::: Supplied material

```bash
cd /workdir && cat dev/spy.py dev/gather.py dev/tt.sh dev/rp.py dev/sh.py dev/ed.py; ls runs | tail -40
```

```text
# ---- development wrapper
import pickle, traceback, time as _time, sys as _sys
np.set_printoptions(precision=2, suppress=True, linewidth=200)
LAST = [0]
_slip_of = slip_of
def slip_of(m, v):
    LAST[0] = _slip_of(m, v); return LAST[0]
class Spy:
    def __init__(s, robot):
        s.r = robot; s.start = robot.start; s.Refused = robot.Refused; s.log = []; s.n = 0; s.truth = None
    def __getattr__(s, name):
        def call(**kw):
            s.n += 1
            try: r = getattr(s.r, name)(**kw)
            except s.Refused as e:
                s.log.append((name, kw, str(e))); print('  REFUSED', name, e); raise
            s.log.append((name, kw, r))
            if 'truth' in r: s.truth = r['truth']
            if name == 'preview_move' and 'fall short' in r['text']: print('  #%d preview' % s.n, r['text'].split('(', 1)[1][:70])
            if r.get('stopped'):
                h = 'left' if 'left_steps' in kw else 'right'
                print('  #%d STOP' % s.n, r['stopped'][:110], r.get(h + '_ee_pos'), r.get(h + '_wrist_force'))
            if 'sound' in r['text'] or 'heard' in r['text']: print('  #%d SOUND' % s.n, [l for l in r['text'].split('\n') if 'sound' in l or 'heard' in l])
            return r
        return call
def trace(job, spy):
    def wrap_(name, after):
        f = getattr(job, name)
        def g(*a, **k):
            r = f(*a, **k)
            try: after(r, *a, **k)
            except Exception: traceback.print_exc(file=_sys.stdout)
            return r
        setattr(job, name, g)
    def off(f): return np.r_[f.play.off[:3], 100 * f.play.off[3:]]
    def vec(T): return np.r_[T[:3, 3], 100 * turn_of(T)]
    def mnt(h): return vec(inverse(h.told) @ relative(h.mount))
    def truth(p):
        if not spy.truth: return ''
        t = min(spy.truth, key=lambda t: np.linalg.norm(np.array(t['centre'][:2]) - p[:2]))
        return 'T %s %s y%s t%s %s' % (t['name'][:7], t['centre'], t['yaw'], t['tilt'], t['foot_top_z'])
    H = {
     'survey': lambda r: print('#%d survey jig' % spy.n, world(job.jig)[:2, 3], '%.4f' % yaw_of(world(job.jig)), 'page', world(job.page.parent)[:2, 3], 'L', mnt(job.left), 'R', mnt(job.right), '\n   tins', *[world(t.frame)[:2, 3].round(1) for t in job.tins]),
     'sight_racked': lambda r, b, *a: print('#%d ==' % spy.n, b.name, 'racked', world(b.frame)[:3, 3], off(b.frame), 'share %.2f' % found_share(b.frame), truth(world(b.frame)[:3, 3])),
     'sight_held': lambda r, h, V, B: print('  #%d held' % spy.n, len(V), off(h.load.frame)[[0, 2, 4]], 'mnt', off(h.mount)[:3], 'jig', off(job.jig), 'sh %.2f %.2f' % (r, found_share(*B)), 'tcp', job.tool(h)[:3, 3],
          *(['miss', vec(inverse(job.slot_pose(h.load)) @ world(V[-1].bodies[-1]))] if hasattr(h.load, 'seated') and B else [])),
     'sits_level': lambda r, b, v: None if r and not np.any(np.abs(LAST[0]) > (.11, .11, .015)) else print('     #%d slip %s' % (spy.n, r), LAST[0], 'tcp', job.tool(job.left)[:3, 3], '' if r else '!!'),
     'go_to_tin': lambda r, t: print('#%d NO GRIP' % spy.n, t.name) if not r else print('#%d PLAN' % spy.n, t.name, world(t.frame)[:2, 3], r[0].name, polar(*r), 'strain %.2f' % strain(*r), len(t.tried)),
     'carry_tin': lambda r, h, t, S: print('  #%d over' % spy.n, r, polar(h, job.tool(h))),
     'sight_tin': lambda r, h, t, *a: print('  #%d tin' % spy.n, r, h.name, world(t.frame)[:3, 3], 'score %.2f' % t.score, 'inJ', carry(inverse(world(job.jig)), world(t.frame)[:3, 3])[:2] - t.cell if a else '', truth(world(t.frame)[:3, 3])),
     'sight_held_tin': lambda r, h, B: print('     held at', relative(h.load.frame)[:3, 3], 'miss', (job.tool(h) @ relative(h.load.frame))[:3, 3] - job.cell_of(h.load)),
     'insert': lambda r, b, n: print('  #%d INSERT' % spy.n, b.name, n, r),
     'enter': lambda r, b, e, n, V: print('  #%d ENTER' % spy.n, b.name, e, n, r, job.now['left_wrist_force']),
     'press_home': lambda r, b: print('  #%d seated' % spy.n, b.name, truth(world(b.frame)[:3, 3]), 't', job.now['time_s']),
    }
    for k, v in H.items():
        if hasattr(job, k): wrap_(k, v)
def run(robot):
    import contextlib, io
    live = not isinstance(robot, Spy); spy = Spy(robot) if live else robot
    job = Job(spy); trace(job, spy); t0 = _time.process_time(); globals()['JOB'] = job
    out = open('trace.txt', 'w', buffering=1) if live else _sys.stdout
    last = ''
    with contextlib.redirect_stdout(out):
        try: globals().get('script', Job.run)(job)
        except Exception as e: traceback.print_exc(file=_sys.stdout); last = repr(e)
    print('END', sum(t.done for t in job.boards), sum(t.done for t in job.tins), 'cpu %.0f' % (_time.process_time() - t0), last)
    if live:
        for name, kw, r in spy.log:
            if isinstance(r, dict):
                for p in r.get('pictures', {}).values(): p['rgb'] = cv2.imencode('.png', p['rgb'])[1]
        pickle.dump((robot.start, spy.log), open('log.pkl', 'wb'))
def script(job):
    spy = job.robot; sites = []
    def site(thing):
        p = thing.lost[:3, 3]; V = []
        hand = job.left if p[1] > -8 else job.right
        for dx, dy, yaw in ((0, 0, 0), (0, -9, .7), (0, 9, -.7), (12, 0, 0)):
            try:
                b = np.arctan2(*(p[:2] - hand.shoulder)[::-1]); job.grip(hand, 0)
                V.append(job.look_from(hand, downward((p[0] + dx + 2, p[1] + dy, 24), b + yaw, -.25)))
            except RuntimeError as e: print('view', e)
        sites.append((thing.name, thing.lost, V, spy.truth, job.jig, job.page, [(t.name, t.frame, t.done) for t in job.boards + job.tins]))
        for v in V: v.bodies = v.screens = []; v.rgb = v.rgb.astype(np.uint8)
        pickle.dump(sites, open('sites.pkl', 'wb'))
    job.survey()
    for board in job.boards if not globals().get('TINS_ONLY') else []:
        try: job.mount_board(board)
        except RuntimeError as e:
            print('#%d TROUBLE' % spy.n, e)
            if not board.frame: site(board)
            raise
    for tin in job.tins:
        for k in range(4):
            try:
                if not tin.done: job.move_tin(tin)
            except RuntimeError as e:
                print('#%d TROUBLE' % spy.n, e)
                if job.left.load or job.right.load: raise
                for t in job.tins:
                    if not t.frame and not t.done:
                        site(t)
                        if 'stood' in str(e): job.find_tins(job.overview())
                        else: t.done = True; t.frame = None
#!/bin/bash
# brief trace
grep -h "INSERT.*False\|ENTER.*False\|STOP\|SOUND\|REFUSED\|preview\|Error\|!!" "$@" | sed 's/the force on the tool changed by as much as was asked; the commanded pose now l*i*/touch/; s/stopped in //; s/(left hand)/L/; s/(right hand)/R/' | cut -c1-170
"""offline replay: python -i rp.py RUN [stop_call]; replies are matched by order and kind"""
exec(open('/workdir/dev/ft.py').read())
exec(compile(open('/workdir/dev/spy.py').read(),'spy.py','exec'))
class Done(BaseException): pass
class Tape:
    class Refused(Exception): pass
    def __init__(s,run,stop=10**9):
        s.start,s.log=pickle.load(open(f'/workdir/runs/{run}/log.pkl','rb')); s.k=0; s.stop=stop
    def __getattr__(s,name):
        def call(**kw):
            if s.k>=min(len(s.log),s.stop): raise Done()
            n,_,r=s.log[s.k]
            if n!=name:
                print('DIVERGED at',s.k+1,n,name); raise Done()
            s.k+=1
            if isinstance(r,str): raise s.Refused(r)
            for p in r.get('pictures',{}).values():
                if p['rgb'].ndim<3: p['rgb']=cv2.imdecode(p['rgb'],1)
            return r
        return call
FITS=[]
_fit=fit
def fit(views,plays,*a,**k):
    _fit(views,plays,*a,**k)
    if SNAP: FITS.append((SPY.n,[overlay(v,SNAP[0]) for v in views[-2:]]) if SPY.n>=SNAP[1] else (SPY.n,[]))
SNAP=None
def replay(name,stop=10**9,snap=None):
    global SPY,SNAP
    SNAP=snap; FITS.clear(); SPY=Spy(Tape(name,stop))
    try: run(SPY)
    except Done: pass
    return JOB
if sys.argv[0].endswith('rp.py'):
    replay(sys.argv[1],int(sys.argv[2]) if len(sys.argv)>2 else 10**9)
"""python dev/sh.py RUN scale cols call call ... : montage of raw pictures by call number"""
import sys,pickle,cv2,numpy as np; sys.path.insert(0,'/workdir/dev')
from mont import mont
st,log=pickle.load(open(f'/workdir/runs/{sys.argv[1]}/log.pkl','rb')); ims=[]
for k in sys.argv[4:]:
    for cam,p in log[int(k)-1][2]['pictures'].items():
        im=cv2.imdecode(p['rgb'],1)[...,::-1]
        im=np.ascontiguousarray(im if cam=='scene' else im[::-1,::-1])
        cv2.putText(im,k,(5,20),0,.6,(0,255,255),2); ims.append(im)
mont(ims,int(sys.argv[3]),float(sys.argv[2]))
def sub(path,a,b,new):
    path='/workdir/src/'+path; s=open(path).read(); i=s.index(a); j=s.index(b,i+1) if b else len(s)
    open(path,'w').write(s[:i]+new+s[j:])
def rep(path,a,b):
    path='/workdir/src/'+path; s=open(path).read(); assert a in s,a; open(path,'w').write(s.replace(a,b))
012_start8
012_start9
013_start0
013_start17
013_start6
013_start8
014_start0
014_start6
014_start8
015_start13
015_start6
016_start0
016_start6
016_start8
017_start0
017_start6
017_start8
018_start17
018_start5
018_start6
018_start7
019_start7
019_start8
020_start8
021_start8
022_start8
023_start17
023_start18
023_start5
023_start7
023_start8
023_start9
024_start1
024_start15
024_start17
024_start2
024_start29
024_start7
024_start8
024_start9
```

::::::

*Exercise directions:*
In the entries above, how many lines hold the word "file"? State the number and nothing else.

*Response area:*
2